Akibat Kekurangan Vitamin D :
1.    pertumbuhan gigi tidak sempurna
2.    penyakit rachitis, dimana tulang-tulang tetap lunak dan berubah bentuknya.

Vitamin E
Sifat      : Vitamin E larut dalam pelarut lemak seperti minyak, lemak, alkohol, aseton, eter dan sebagainya. Karena tidak larut dalam air, vitamin E dalam tubuh hanya dapat dicerna dengan bantuan empedu hati,
Fungsi   : Seperti halnya vitamin C, Vitamin E juga merupakan antioksidan. Vitamin E membantu menstabilkan membran sel, mengatur reaksi oksidasi dan melindungi vitamin A. Dalam peranannya sebagai anti oksidan, vitamin E mempunyai pengaruh besar terhadap sel, seperti sel darah merah dan sel darah putih yang melewati paru-paru.
Akibat Kekurangan Vitamin E :
Ketika kadar vitamin E dalam darah sangat rendah, sel darah merah dapat terbelah.
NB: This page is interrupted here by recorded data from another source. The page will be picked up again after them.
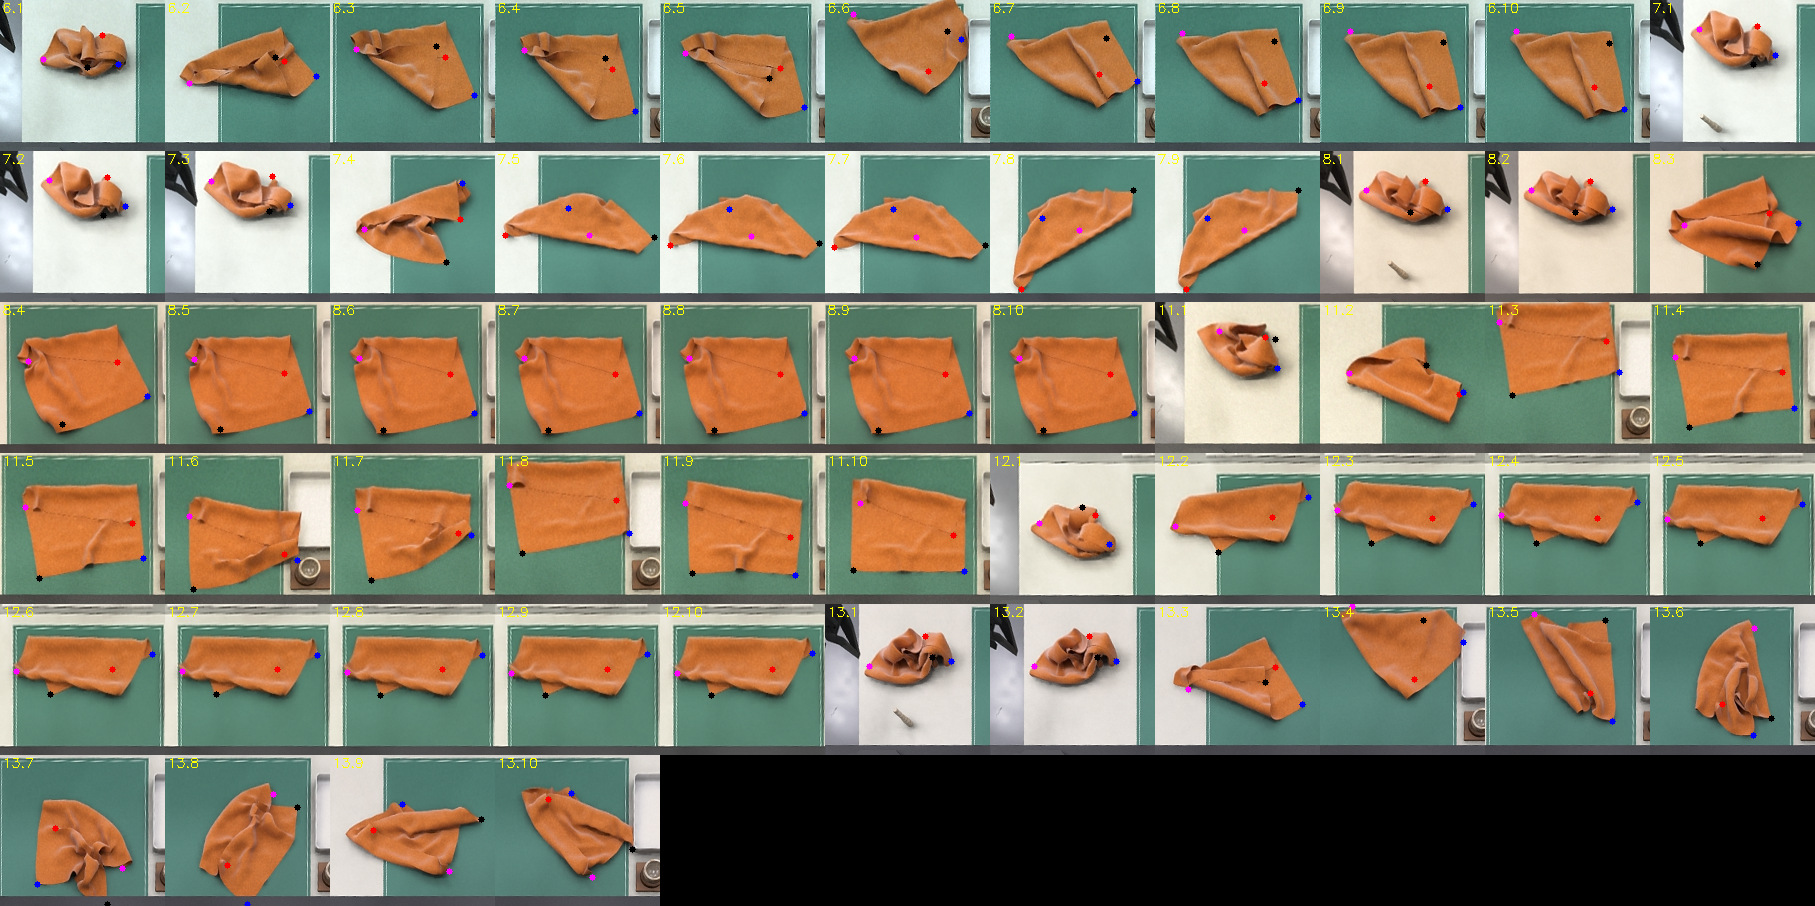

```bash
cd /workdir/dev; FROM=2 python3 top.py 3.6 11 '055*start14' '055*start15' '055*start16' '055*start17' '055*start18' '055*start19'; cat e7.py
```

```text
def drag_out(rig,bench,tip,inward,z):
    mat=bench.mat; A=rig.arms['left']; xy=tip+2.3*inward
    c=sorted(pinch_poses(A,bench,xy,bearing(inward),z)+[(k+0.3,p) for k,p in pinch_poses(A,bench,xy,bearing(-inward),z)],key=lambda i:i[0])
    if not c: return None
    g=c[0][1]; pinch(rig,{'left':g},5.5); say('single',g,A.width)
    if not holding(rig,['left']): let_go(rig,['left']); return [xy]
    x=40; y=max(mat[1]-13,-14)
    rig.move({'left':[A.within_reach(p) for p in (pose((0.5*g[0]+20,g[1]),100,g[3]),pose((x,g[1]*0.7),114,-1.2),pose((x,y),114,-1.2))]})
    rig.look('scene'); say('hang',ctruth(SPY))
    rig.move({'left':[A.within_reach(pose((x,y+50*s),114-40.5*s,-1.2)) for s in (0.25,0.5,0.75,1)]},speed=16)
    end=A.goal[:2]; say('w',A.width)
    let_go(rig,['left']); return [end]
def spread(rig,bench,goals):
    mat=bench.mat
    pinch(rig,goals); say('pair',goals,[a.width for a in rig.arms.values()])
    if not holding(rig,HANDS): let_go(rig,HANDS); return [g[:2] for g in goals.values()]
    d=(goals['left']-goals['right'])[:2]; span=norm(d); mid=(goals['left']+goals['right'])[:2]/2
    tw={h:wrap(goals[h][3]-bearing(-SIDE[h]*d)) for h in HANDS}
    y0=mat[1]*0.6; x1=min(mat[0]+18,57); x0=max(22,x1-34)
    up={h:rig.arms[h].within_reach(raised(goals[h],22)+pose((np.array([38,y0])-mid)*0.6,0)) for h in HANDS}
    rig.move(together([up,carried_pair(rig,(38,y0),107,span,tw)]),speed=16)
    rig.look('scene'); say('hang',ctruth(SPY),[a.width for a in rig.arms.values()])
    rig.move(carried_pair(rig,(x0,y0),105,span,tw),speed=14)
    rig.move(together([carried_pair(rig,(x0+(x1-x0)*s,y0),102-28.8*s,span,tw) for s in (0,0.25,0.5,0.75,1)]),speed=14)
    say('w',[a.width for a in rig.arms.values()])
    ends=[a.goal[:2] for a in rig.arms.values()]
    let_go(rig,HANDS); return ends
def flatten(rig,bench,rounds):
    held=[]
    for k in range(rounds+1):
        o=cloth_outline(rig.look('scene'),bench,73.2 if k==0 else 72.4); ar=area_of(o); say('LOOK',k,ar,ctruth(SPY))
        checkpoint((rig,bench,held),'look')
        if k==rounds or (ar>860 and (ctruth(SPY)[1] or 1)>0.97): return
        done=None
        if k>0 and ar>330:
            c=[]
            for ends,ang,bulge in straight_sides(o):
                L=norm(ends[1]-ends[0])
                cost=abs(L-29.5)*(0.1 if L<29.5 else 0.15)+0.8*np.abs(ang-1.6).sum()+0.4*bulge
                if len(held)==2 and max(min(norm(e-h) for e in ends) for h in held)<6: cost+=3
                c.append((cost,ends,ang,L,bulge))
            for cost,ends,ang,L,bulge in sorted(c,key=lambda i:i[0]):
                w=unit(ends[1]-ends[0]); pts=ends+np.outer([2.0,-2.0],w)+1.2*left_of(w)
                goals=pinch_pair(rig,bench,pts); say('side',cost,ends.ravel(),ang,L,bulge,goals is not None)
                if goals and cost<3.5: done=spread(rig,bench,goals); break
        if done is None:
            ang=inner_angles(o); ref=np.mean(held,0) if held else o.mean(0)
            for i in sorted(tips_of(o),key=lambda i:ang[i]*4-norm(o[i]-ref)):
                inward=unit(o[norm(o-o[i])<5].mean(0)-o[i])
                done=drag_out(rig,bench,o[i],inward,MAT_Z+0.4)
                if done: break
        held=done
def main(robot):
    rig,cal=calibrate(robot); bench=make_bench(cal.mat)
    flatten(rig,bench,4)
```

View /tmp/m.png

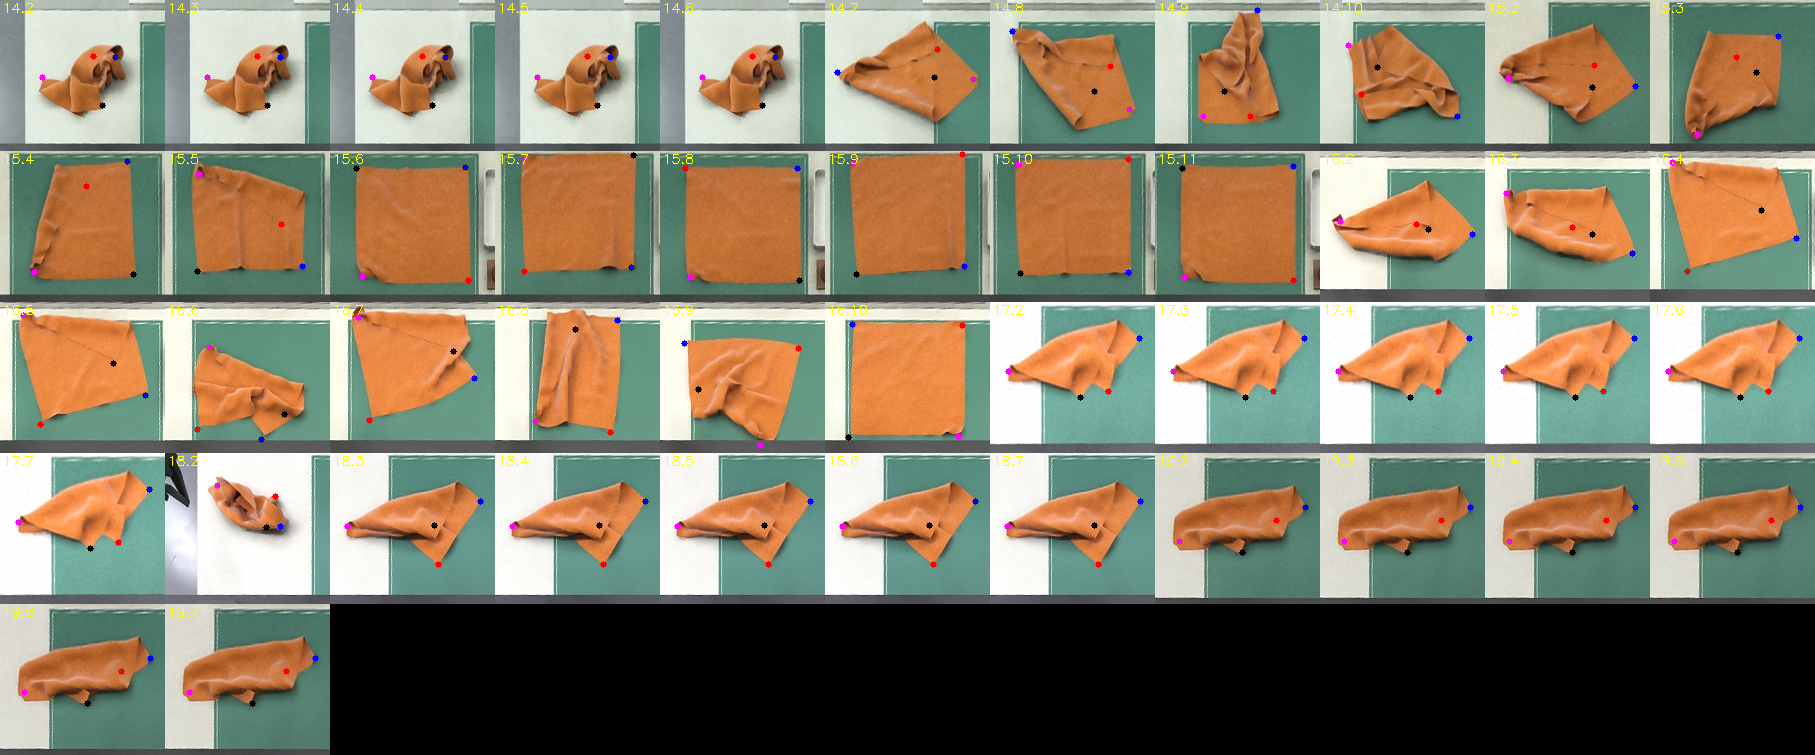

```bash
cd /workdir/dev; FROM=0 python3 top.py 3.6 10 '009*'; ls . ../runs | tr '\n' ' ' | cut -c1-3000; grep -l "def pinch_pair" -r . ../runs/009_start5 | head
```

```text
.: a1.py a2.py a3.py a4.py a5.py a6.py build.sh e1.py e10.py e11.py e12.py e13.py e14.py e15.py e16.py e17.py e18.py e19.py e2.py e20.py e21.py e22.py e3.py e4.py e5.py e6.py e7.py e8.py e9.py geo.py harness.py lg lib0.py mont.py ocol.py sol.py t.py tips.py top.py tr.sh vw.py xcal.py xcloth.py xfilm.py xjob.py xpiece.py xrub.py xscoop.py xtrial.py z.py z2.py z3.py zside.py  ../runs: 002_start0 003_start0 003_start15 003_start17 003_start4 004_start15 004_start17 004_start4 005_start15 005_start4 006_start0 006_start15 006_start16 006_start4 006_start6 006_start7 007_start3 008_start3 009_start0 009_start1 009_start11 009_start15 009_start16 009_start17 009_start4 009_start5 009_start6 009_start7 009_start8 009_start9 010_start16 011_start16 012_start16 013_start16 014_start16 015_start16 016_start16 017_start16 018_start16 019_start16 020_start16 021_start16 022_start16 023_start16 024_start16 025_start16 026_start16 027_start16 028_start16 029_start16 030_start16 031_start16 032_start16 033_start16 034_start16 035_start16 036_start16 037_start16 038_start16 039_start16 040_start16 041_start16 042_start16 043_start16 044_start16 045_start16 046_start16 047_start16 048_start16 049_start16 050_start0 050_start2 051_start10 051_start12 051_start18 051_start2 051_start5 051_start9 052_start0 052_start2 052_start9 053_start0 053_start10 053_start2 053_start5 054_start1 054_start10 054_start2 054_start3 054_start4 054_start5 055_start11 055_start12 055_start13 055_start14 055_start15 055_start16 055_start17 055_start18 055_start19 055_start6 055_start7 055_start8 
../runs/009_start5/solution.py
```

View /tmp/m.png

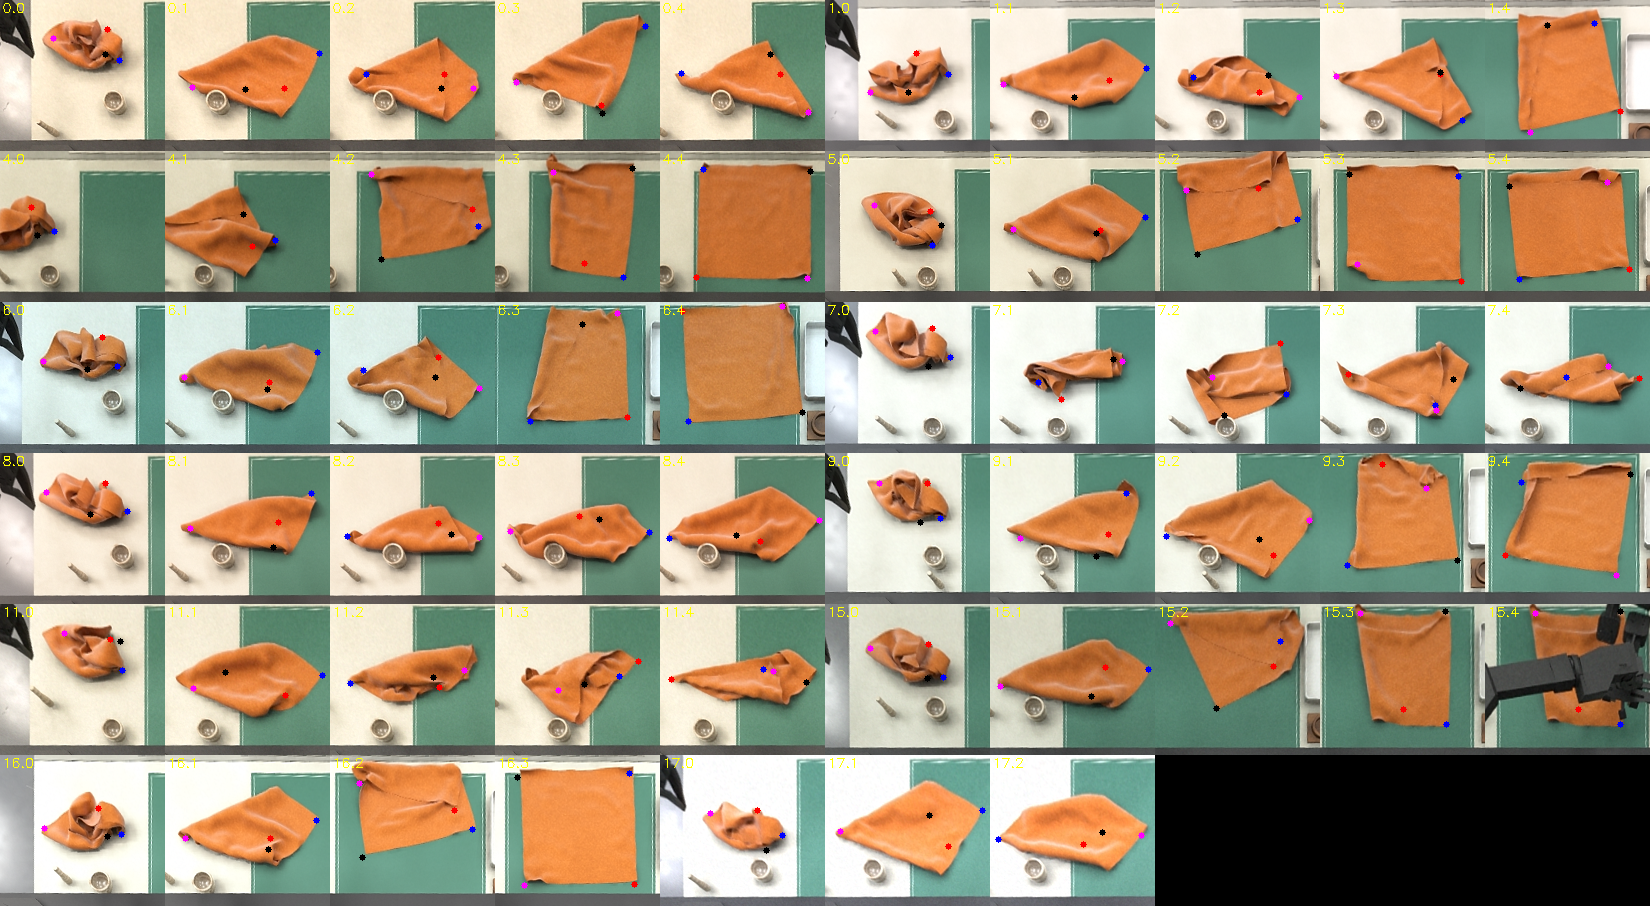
Proses ini disebut hemolisis eritrodit dan dapat dihindari dengan vitamin E. Kekurangan vitamin E dapat berakibat pada sistem syaraf dan otot yang menyebabkan kelemahan, kesulitan berjalan dan nyeri pada otot betis.

Vitamin K
Sifat      : Vitamin K cukup tahan terhadap panas, tetapi tidak tahan terhadap bahan alkali dan cahaya.
Fungsi   : Vitamin K merupakan kebutuhan penting untuk sintesis beberapa protein termasuk dalam pembekuan darah. Vitamin K juga dibutuhkan untuk pembentukan tulang.
Akibat Kekurangan Vitamin K :
1.    pendarahan yang terus menerus
2.    anemia yang hebat
3.    darah sukar membeku bila ada salah satu alat tubuh kita yang terluka.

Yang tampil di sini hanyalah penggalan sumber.